И я вспоминала... Да! В шахматы мы играли часто. Я, маленькая девочка, делитантка, и он, взрослый, могучий, опытный мужчина, разбиравший партии Карпова и Корчного, каждый день играющий в обеденный перерыв с сотрудниками на время. Мы играли в шахматы старательно, хотя в этой игре было всё заранее предопределено.
Он выигрывает – я проигрываю, и, проигрывая, говорю: «Начнём сначала?» А он отвечает: «Начнём. Во сколько ходов поставить тебе мат?» «А во сколько хотите?» – беспечно отвечаю я... В комнату входит мама, зовёт кушать. Увы! Она лишняя... Мы играем партию за партией, не думая о еде.
- Лучше проиграть сильному врагу, чем выиграть у слабого. По крайней мере, научиться можно чему-нибудь, - наконец говорит он с торжеством победителя, захлопывая коробочку с шахматами, и впервые думаю, как же он глуп, глуп именно оттого, что выиграл.
Через несколько лет мой муж, кандидат наук, преподаватель ВУЗа, будет проигрывать мне партию за партией, а я буду думать, что он не дурак, так как умеет проигрывать систематически и тем самым, мне, дурочке, давать возможность представить себя умной, гениальной, великой, этакой Майей Чебурданидзе... И я буду любить его за глупость или за высший пилотаж ума, когда умный мужчина может показаться полным идиотом, абсолютным дебилом и очаровать этим свою женщину... Я проигрывала Колюське и начинала играть снова, зная, что когда-нибудь я возьму реванш.
- За что ты его добрым словом вспомнить не хочешь? – донёсся издалека голос матери. – В походы сколько ходили. Помнишь?
И я вспоминала... О, да! Я вспомнила один наш поход. И содрогнулась...

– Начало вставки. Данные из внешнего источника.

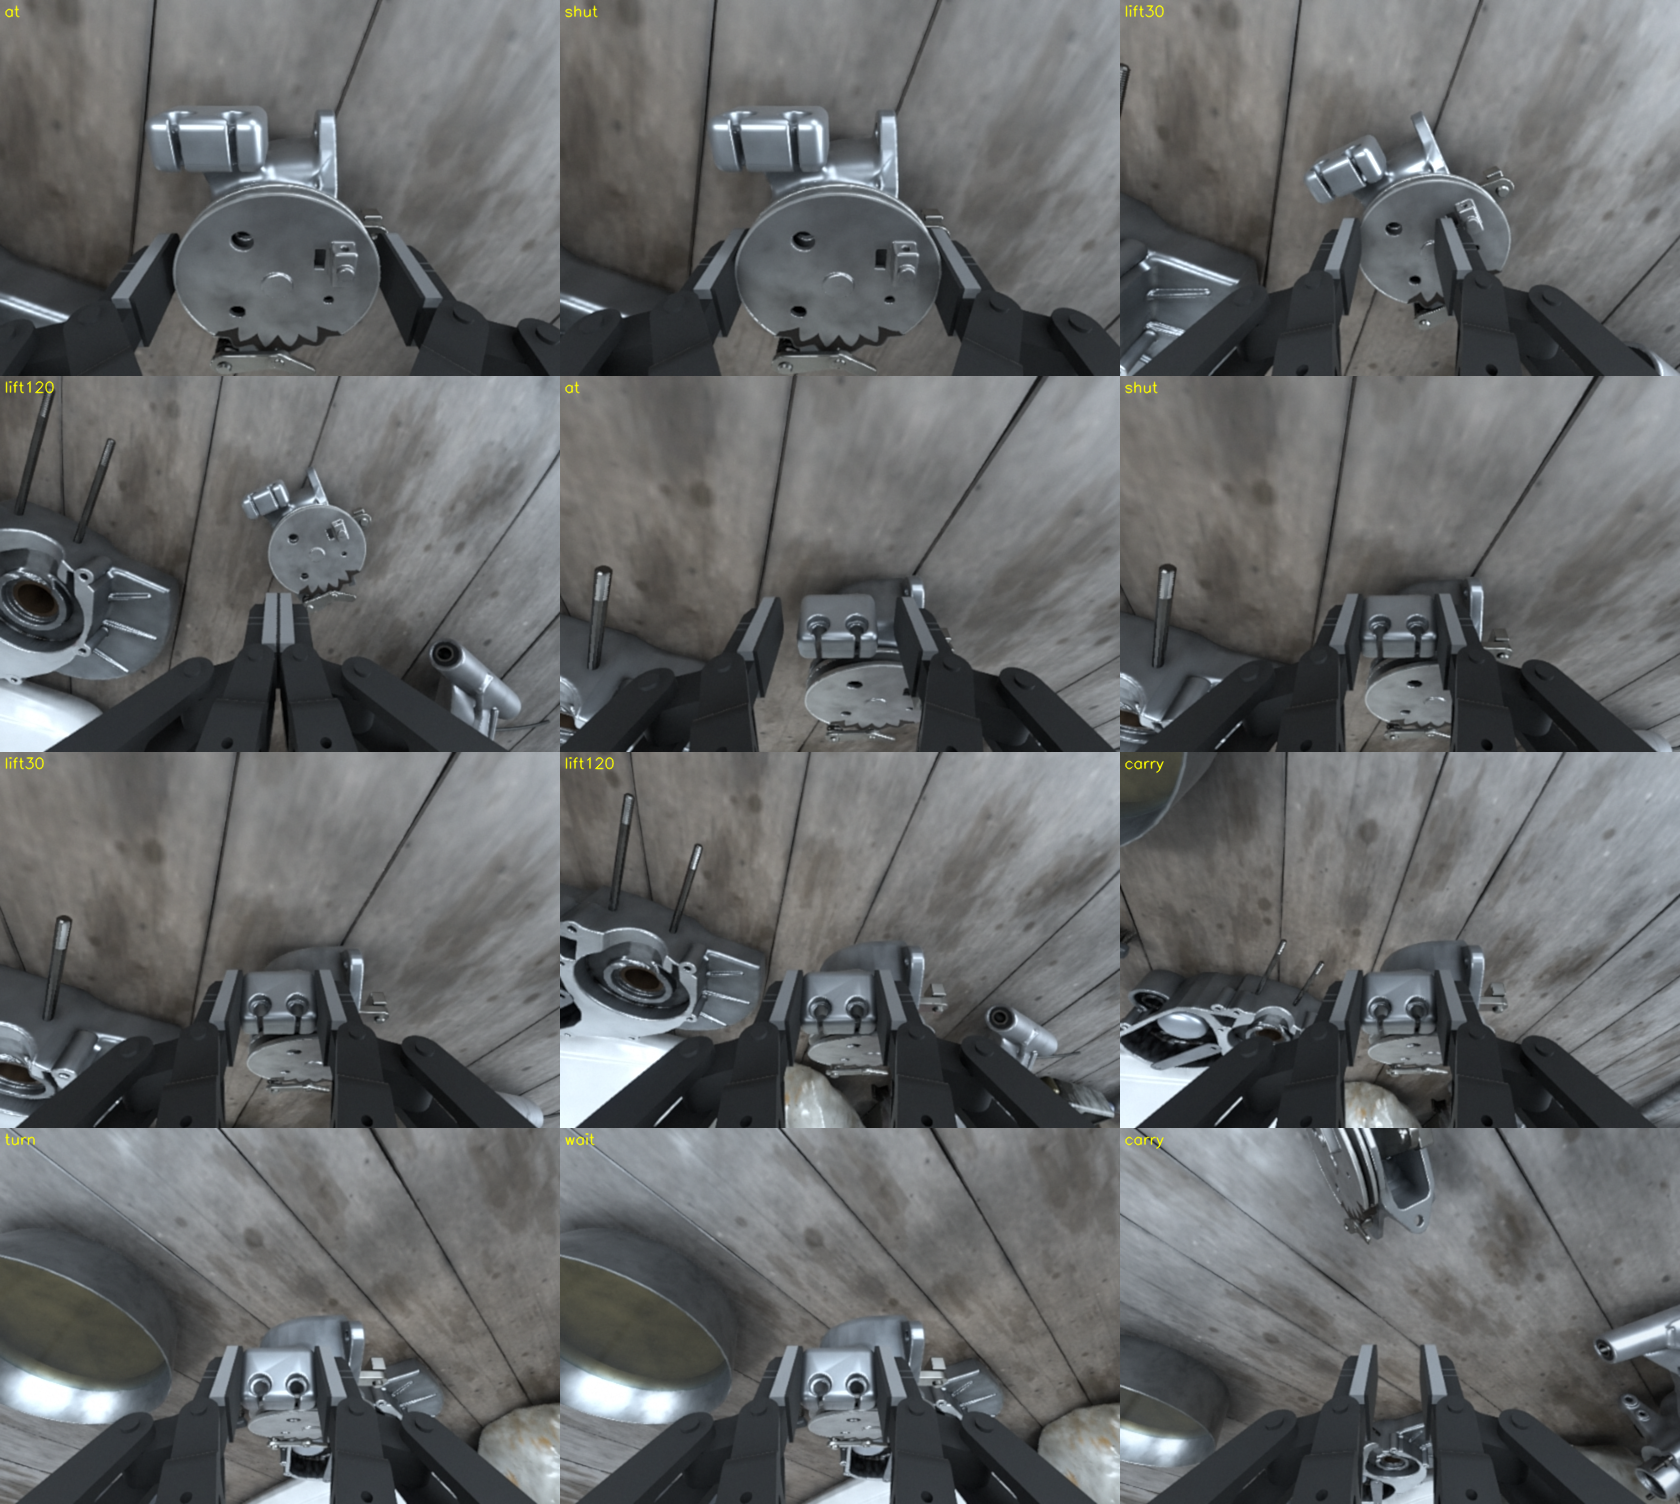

В то лето особенно роскошно расцвела природа. Могучие столетние дубы протягивали ветви-руки звенящим, стройным, юным, только испускающим  жизнь берёзкам. Солнце нежно ласкало и шершавую кору старых деревьев, и нежную, тоненькую кожицу молодых. В вышине звучало пение птиц, а внизу, в медвяных травах и цветах слышалось стрекотанье кузнечиков, жужжание махровых шмелей, шуршание случайно пробегавшей ящерицы. В воздухе было разлито густое, медовое тепло, от голубой реки шёл молочно-белый пар, песок искрился золотинками. Золотинками отливали на солнце и мои распущенные волосы. Золотые бесенята прыгали в смеющихся карих глазах. В то лето я перешла в девятый класс. Всё удавалось мне удивительно легко. В походе я смеялась, сама готовила ужин на костре, сама удила рыбу и кормила ею пушистого кота Мурлыкина, который сидел рядом на бережку и смотрел на закинутые в реку удочки лукавыми, сощуренными глазами плута, на серебристые колокольчики, висящие на тоненьких лесках вместо обычных поплавков. Это был удивительно умный сибирский кот. Он всякий раз безошибочно находил удочку, на крючок которой попадался лещ.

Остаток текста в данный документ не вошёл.